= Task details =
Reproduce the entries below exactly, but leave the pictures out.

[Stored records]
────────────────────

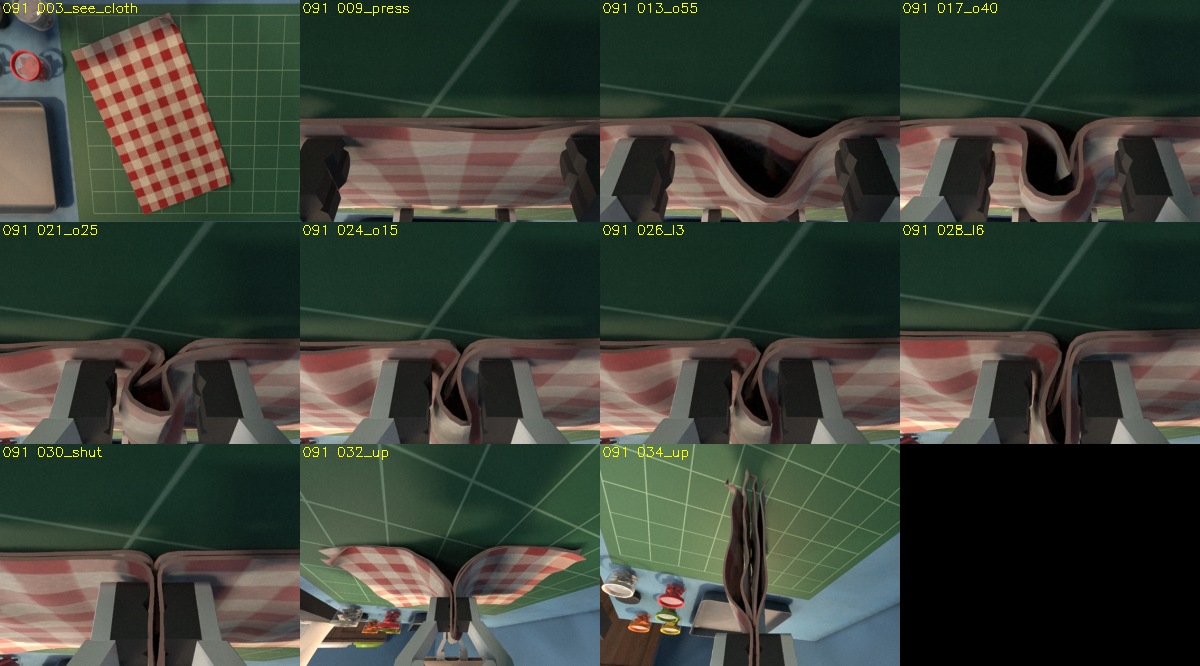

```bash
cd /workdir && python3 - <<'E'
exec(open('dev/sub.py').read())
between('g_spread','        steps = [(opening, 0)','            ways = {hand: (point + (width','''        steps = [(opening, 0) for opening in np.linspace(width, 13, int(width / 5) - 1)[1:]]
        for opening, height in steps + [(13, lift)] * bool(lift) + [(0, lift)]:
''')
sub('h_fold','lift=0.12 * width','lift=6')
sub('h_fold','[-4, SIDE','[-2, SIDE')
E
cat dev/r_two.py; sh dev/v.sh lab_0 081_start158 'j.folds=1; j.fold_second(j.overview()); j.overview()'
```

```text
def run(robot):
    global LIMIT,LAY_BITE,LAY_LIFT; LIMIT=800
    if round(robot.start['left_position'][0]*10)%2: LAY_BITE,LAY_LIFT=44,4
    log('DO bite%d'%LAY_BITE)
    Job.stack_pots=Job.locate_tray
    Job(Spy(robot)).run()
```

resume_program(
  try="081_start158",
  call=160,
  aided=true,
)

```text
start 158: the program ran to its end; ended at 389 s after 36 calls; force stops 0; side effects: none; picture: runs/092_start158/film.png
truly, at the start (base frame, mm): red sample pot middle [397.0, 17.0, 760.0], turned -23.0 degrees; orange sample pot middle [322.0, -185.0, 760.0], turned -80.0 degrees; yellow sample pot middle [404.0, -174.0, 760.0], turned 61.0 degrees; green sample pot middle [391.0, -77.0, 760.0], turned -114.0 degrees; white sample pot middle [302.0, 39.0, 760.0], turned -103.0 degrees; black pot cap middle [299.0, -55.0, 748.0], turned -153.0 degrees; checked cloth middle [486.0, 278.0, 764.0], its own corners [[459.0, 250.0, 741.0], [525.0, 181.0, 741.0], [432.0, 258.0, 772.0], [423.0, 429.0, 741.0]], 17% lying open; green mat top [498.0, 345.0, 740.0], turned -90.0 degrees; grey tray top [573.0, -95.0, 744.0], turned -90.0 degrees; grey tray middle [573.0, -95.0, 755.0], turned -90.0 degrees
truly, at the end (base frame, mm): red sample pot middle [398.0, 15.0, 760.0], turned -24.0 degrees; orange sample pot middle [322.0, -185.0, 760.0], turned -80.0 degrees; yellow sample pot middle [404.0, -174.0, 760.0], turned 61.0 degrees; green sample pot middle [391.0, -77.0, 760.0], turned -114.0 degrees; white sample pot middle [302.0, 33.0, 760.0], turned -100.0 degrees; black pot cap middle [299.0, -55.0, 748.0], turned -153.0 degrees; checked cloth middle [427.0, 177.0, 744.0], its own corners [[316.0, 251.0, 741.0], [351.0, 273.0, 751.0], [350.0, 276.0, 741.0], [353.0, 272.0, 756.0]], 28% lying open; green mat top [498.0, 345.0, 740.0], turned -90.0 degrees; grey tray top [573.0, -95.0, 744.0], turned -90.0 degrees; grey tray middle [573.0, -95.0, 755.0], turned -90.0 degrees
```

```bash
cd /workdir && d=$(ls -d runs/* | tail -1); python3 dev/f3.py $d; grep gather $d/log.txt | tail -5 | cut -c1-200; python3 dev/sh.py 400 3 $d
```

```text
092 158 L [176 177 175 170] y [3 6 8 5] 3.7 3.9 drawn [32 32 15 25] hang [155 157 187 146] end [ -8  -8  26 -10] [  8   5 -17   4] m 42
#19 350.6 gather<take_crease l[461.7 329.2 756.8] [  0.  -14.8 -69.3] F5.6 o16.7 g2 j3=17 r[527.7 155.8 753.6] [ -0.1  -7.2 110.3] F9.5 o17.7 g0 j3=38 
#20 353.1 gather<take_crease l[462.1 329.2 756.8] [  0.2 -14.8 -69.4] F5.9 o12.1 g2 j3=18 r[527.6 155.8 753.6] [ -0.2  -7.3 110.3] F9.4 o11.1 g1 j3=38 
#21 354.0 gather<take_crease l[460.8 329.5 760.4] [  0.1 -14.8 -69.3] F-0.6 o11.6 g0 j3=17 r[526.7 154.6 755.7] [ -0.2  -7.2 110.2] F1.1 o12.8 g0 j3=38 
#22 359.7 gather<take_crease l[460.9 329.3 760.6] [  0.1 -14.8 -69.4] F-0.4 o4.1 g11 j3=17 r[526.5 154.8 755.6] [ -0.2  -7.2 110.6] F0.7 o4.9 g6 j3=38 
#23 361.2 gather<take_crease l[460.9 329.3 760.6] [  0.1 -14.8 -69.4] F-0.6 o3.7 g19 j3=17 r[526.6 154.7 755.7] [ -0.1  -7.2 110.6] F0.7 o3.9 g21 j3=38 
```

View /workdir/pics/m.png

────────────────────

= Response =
```bash
cd /workdir && python3 - <<'E'
exec(open('dev/sub.py').read())
between('g_spread','        steps = [(opening, 0)','            ways = {hand: (point + (width','''        steps = [(opening, 0) for opening in np.linspace(width, 13, int(width / 5) - 1)[1:]]
        for opening, height in steps + [(13, lift)] * bool(lift) + [(0, lift)]:
''')
sub('h_fold','lift=0.12 * width','lift=6')
sub('h_fold','[-4, SIDE','[-2, SIDE')
E
cat dev/r_two.py; sh dev/v.sh lab_0 081_start158 'j.folds=1; j.fold_second(j.overview()); j.overview()'
```

```text
def run(robot):
    global LIMIT,LAY_BITE,LAY_LIFT; LIMIT=800
    if round(robot.start['left_position'][0]*10)%2: LAY_BITE,LAY_LIFT=44,4
    log('DO bite%d'%LAY_BITE)
    Job.stack_pots=Job.locate_tray
    Job(Spy(robot)).run()
```

resume_program(
  try="081_start158",
  call=160,
  aided=true,
)

```text
start 158: the program ran to its end; ended at 389 s after 36 calls; force stops 0; side effects: none; picture: runs/092_start158/film.png
truly, at the start (base frame, mm): red sample pot middle [397.0, 17.0, 760.0], turned -23.0 degrees; orange sample pot middle [322.0, -185.0, 760.0], turned -80.0 degrees; yellow sample pot middle [404.0, -174.0, 760.0], turned 61.0 degrees; green sample pot middle [391.0, -77.0, 760.0], turned -114.0 degrees; white sample pot middle [302.0, 39.0, 760.0], turned -103.0 degrees; black pot cap middle [299.0, -55.0, 748.0], turned -153.0 degrees; checked cloth middle [486.0, 278.0, 764.0], its own corners [[459.0, 250.0, 741.0], [525.0, 181.0, 741.0], [432.0, 258.0, 772.0], [423.0, 429.0, 741.0]], 17% lying open; green mat top [498.0, 345.0, 740.0], turned -90.0 degrees; grey tray top [573.0, -95.0, 744.0], turned -90.0 degrees; grey tray middle [573.0, -95.0, 755.0], turned -90.0 degrees
truly, at the end (base frame, mm): red sample pot middle [398.0, 15.0, 760.0], turned -24.0 degrees; orange sample pot middle [322.0, -185.0, 760.0], turned -80.0 degrees; yellow sample pot middle [404.0, -174.0, 760.0], turned 61.0 degrees; green sample pot middle [391.0, -77.0, 760.0], turned -114.0 degrees; white sample pot middle [302.0, 33.0, 760.0], turned -100.0 degrees; black pot cap middle [299.0, -55.0, 748.0], turned -153.0 degrees; checked cloth middle [427.0, 177.0, 744.0], its own corners [[316.0, 251.0, 741.0], [351.0, 273.0, 751.0], [350.0, 276.0, 741.0], [353.0, 272.0, 756.0]], 28% lying open; green mat top [498.0, 345.0, 740.0], turned -90.0 degrees; grey tray top [573.0, -95.0, 744.0], turned -90.0 degrees; grey tray middle [573.0, -95.0, 755.0], turned -90.0 degrees
```

```bash
cd /workdir && d=$(ls -d runs/* | tail -1); python3 dev/f3.py $d; grep gather $d/log.txt | tail -5 | cut -c1-200; python3 dev/sh.py 400 3 $d
```

```text
092 158 L [176 177 175 170] y [3 6 8 5] 3.7 3.9 drawn [32 32 15 25] hang [155 157 187 146] end [ -8  -8  26 -10] [  8   5 -17   4] m 42
#19 350.6 gather<take_crease l[461.7 329.2 756.8] [  0.  -14.8 -69.3] F5.6 o16.7 g2 j3=17 r[527.7 155.8 753.6] [ -0.1  -7.2 110.3] F9.5 o17.7 g0 j3=38 
#20 353.1 gather<take_crease l[462.1 329.2 756.8] [  0.2 -14.8 -69.4] F5.9 o12.1 g2 j3=18 r[527.6 155.8 753.6] [ -0.2  -7.3 110.3] F9.4 o11.1 g1 j3=38 
#21 354.0 gather<take_crease l[460.8 329.5 760.4] [  0.1 -14.8 -69.3] F-0.6 o11.6 g0 j3=17 r[526.7 154.6 755.7] [ -0.2  -7.2 110.2] F1.1 o12.8 g0 j3=38 
#22 359.7 gather<take_crease l[460.9 329.3 760.6] [  0.1 -14.8 -69.4] F-0.4 o4.1 g11 j3=17 r[526.5 154.8 755.6] [ -0.2  -7.2 110.6] F0.7 o4.9 g6 j3=38 
#23 361.2 gather<take_crease l[460.9 329.3 760.6] [  0.1 -14.8 -69.4] F-0.6 o3.7 g19 j3=17 r[526.6 154.7 755.7] [ -0.1  -7.2 110.6] F0.7 o3.9 g21 j3=38 
```

View /workdir/pics/m.png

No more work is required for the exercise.